The U.S. Navy will submit three Congressionally mandated force structure assessments to Capitol Hill within the next two weeks. While the Navy is not releasing the details of those three assessments, one of the service’s top uniformed officials told an audience at the Naval Submarine League’s 34th Annual Symposium that all three assessments—one by a think-tank, one by a federally-funded research center and one by the Navy itself—call for a significantly larger fleet.

The Need for a Larger Navy:

“I expect those reports to be out in about two weeks,” deputy chief of naval operations Vice Adm. Joe Mulloy said on Oct. 26. “Those three studies will go to the Hill and they’ll come out about 80 percent similar, but there’ll some differences. But they’re all, I assure you, looking for a bigger Navy.”

The studies looked at multiple different fleet configurations, different technologies and even novel ship designs— such as large flattop helicopter-carrying destroyers, similar to several types of Japanese vessels. However, the Navy will not accept any of the three proposals without the service’s leadership undertaking its own review since none of them participated in the process. “It was Navy study, but it wasn’t Navy leadership,” Mulloy said.





Nonetheless, the Navy leadership will take a look at that studies and come to a decision by roughly March of next year on how to proceed, Mulloy said. Meanwhile, the Navy leadership is conducting its own separate force structure assessment (FSA)—but even that study will likely call for a force larger than the current requirement for 308 ships, adding more surface combatants and additional submarines. “The number is bigger, you’ll see all the architectures,” Mulloy said. “The FSA will come out when it comes out is all I can really say. Because we have to get it through this administration to the next administration because it is talking about a Navy that is bigger than what we currently have. And for the first time—or the first time in a while—we’ll actually have a Navy that’s in our plan that is not funded.”
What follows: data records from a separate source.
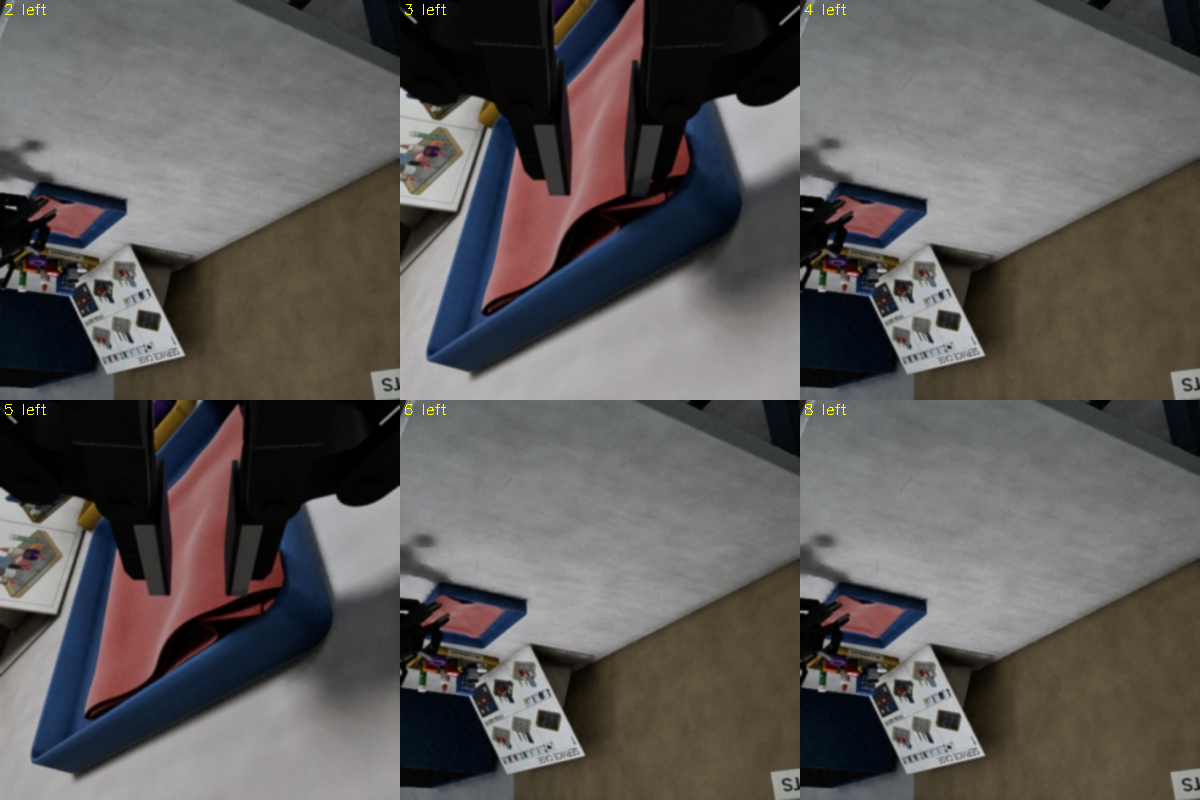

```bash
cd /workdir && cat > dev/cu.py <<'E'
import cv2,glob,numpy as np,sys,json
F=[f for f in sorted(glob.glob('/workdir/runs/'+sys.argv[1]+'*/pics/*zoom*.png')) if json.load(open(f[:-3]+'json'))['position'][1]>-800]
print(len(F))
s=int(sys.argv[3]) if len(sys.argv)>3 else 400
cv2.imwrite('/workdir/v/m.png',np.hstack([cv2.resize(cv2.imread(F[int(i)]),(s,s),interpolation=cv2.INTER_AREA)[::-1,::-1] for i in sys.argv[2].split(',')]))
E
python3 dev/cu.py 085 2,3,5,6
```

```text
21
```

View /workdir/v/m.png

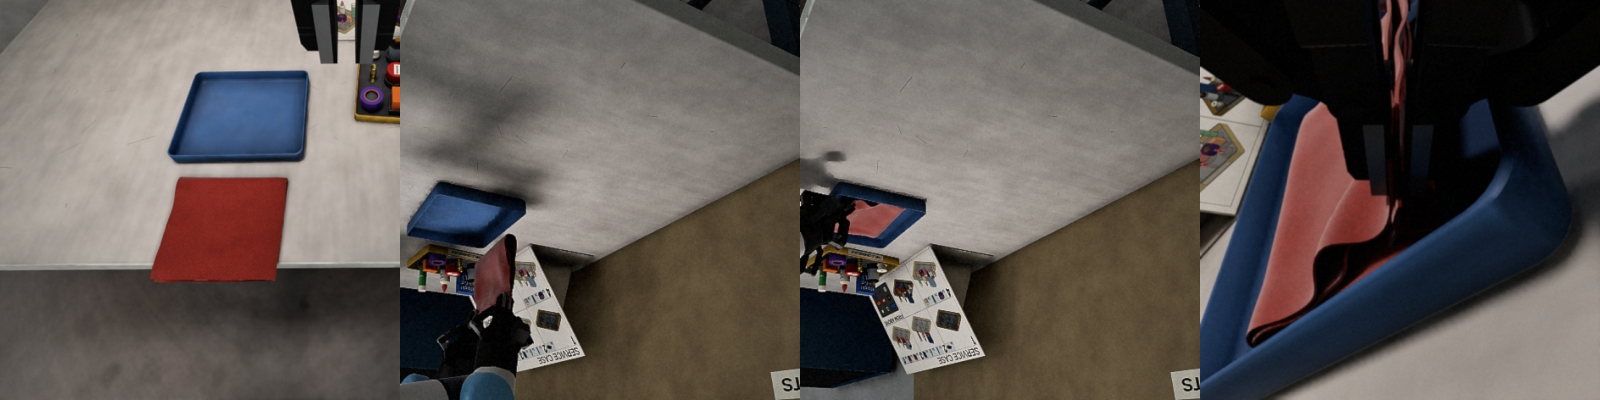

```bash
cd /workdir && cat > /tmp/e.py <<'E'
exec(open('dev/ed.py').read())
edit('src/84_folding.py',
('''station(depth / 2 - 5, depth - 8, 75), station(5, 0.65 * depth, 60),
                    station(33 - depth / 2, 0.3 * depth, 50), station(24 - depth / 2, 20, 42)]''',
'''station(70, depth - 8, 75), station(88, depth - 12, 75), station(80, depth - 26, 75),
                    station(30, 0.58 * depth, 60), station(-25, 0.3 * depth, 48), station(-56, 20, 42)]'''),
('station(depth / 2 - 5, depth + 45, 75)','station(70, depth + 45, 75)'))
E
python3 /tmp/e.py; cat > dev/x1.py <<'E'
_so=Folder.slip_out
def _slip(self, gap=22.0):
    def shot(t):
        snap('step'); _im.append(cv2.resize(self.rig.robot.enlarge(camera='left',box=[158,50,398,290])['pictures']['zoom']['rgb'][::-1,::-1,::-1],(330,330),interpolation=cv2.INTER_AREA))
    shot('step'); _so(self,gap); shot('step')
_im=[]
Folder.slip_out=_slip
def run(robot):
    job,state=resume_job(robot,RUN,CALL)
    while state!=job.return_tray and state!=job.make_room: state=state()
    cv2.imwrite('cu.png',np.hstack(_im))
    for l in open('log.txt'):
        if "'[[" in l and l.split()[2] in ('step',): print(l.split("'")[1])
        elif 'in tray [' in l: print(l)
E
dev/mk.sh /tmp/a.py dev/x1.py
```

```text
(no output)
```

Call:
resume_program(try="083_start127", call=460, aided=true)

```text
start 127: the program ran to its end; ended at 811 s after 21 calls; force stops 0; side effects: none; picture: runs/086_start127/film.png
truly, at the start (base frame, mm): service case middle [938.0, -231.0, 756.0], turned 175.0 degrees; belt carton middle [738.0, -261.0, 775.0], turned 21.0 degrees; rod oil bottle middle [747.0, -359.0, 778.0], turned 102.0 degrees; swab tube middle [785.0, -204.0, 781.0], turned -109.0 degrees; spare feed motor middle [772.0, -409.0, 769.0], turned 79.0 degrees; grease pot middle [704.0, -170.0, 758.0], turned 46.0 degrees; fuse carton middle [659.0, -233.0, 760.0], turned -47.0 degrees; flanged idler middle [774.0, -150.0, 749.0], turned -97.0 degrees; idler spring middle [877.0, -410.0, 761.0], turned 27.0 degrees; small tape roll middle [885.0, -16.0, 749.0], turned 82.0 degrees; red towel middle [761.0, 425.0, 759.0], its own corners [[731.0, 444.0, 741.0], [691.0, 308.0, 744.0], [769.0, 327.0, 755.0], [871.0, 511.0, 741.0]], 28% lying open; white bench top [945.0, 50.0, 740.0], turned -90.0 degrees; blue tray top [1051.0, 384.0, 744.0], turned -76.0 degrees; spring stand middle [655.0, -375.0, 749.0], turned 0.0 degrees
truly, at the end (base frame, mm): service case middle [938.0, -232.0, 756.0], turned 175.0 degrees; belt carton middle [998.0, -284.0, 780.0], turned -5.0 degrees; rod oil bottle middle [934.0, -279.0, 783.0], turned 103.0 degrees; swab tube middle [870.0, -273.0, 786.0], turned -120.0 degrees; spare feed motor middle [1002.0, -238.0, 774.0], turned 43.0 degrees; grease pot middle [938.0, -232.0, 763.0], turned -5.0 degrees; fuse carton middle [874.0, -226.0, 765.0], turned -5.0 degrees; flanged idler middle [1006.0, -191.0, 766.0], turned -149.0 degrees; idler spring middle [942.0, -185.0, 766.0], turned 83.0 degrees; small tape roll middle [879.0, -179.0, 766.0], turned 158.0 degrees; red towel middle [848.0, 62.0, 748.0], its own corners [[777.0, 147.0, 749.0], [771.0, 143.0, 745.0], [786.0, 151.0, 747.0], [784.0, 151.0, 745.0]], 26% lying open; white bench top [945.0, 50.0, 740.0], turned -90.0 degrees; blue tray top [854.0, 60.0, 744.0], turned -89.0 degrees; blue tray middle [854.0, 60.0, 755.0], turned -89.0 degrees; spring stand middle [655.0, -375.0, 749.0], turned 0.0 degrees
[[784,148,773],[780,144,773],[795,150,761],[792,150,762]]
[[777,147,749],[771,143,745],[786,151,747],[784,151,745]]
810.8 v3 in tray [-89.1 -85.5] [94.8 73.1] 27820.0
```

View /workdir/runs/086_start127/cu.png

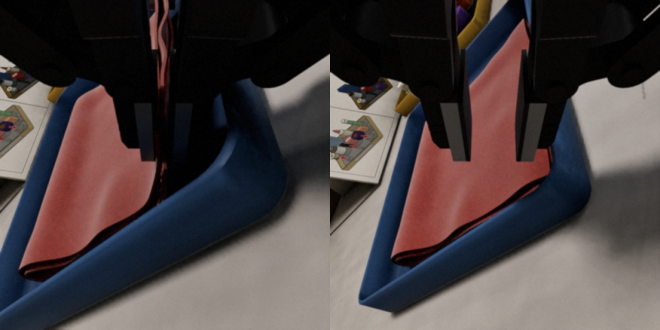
Mulloy said that the fleet size the that service is currently looking at will not be affordable unless the new presidential administration that will take office on Jan. 20, 2017 and the new Congress can agree to lift spending restrictions that are mandated under the Budget Control Act of 2011. “This truly will be something that will not be affordable unless we change the 30/30/30/10 OSD or raise the Department of Defense topline.”